Opponents of the measure received a huge boost in the last week of the campaign when Henry T. Nicholas III, a self-described "engineering nerd" who co-founded Broadcom and has an estimated worth of more than $1 billion, contributed $3.5 million to the campaign. The California Correctional Peace Officers Association added $700,000.

Nicholas, an Orange County billionaire, decided to make the contribution after his mother attended Gov.
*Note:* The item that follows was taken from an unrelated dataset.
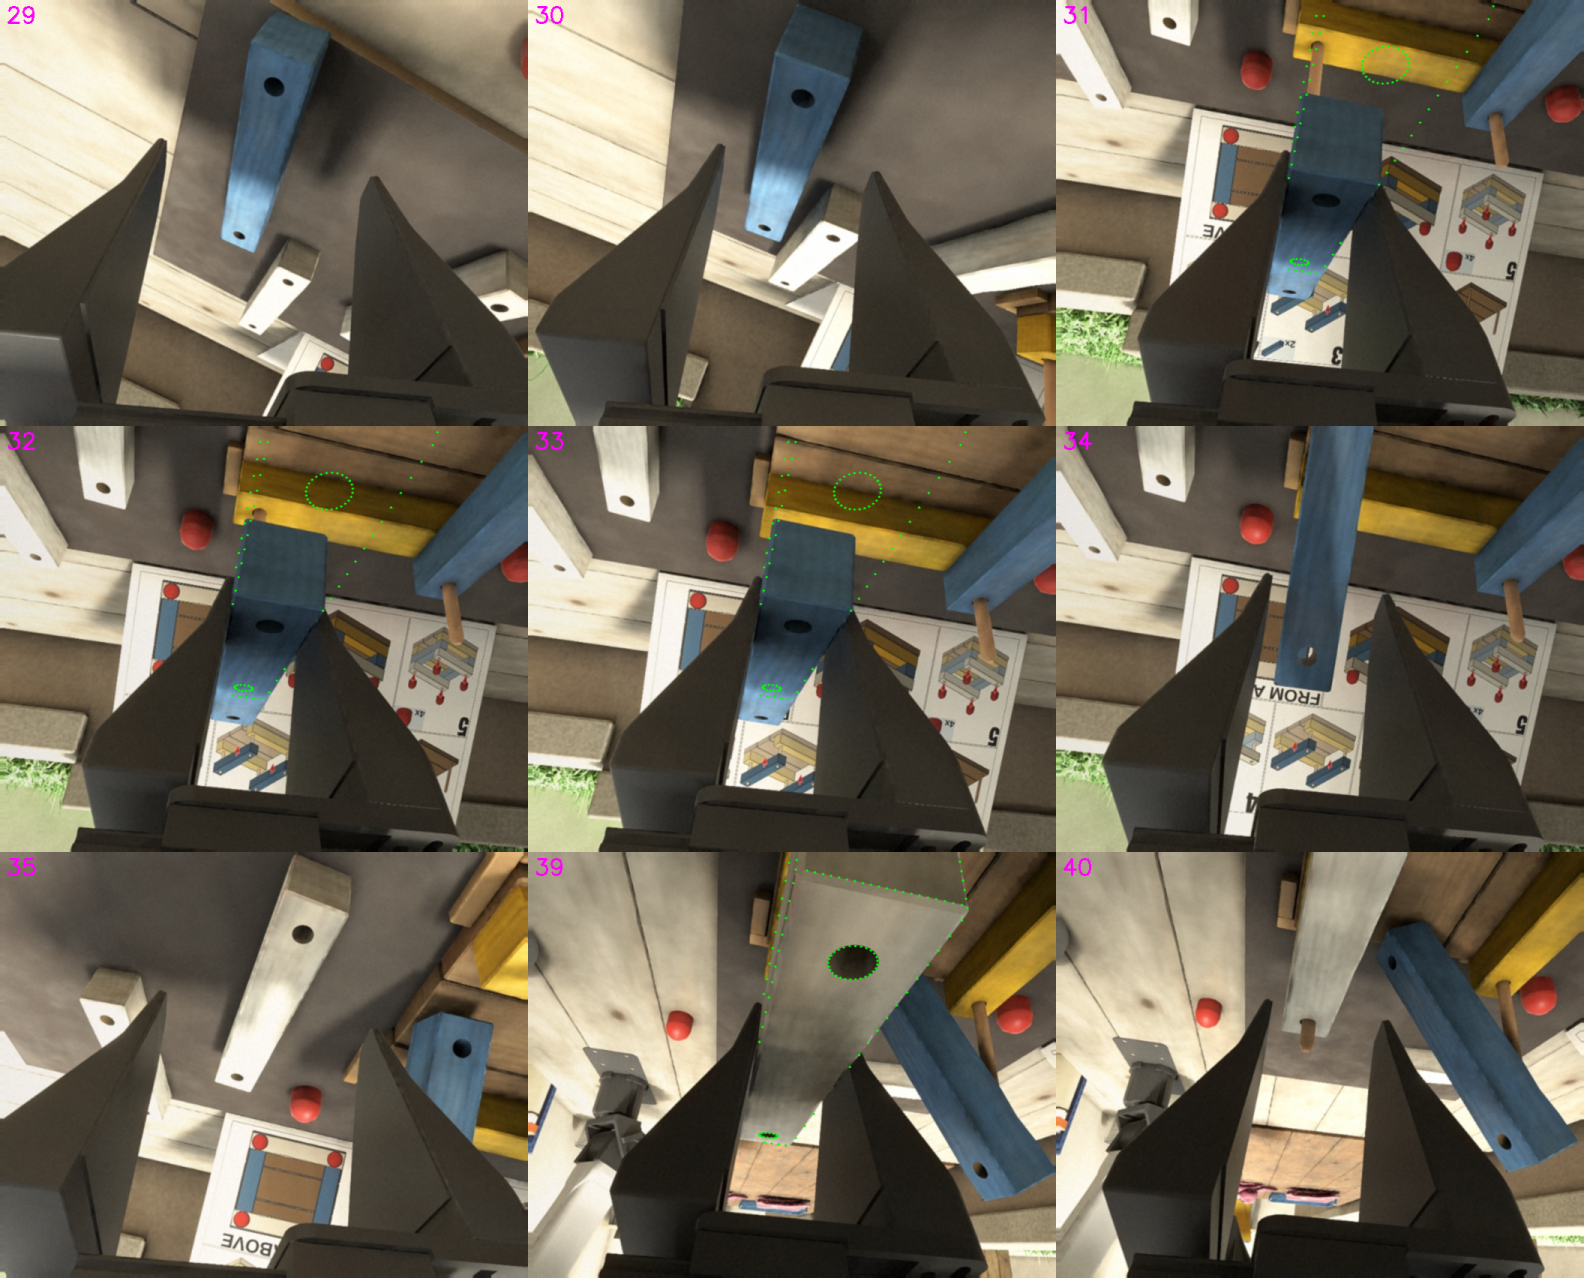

Arnold Schwarzenegger's rally Oct. 20 in Ontario.

Sparked by Schwarzenegger's involvement in the campaign, opponents of Proposition 66, in a survey released four days before the election, chopped 25 points off what had been the proponents' huge lead in a Field Poll taken in early October.

The two sides battled in the campaign over how many offenders would be affected and whether they would be released if the measure passes.

Proponents said Proposition 66 would have affected no more than 4,200 current three-strike prisoners and that none of them would be guaranteed a release, only a resentencing hearing.

Opponents said all 4,200 three-strikers now in prison on 25-years-to-life terms would have been virtually assured of release, and that another 22,000 two-strike prisoners, whose terms were doubled under provisions of the 1994 law, also could get early outs.

Proposition 69 received more than $1.8 million from Newport Beach lawyer Bruce Harrington, whose brother and sister-in-law were murdered in 1980.

Opponents of Proposition 69, which included the American Civil Liberties Union, argued the measure threatened the privacy rights of people arrested but not charged or convicted of felonies.